Notez que cet article abordera mon expérience d’un point de vue lifestyle, et non technique: pour savoir comment prendre soin d’un chiot ou d’un chien, l’idéal est tout simplement de se référer à des professionnels (vétérinaire, éleveur, éducateur…) et/ou se plonger dans des ouvrages spécialisés. Pas non plus de jugements ou de leçons: c’est un regard personnel que je veux vous apporter ici !

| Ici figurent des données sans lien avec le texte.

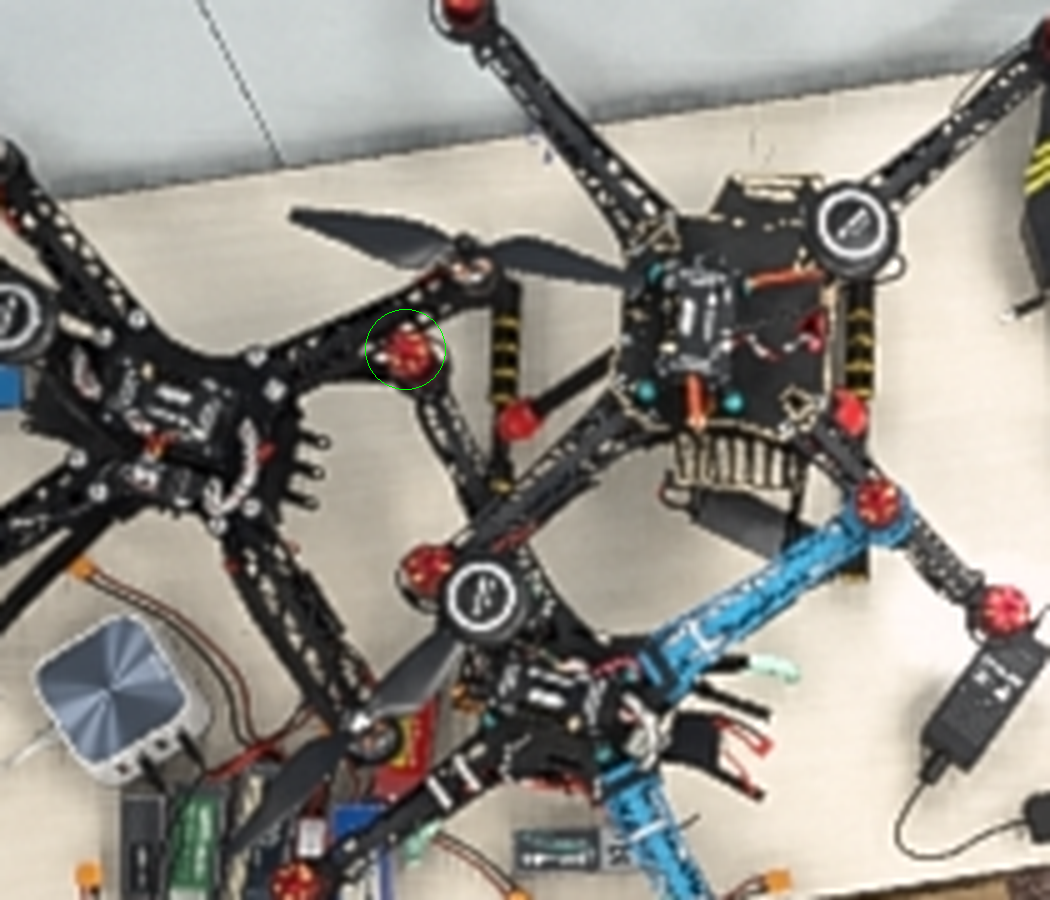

Étant également l’heureuse maman d’un chat, ma Lily, depuis 7 ans, il sera peut-être intéressant de vous présenter un bilan similaire sur le fait d’avoir un petit félin à la maison. Ça n’a absolument rien à voir, surtout pour moi qui justement suis plutôt une fille à chiens au départ, et la comparaison est assez fascinante ! Je pourrais également vous parler de la cohabitation entre les deux espèces… Bref, si le sujet des animaux de compagnie vous intéresse, j’aurai plein de choses à vous raconter – dites-moi !avoir-un-chien1

(Oui, Maddox n’est pas très bisous, haha !)

AVOIR UN CHIEN EN APPARTEMENT

De nombreuses personnes ont une opinion très catégorique sur l’idée d’avoir un chien en appartement, arguant que l’animal ne peut être heureux dans ces conditions. C’est à mon sens un point de vue erroné, ou du moins incomplet, car il se centre sur l’idée qu’un espace extérieur privé est la clé du bonheur canin, alors que d’autres critères peuvent être tout aussi, ou encore plus, importants.

Le chien, pour son équilibre, a avant tout besoin de deux choses: la présence et la disponibilité de ses maîtres, d’une part, et des promenades quotidiennes pour dépenser son énergie et se sociabiliser. Ainsi, un chien laissé toute la journée dans un jardin n’est pas forcément mieux loti qu’un toutou en appartement avec un maître très présent, qui le promène plusieurs fois par jour !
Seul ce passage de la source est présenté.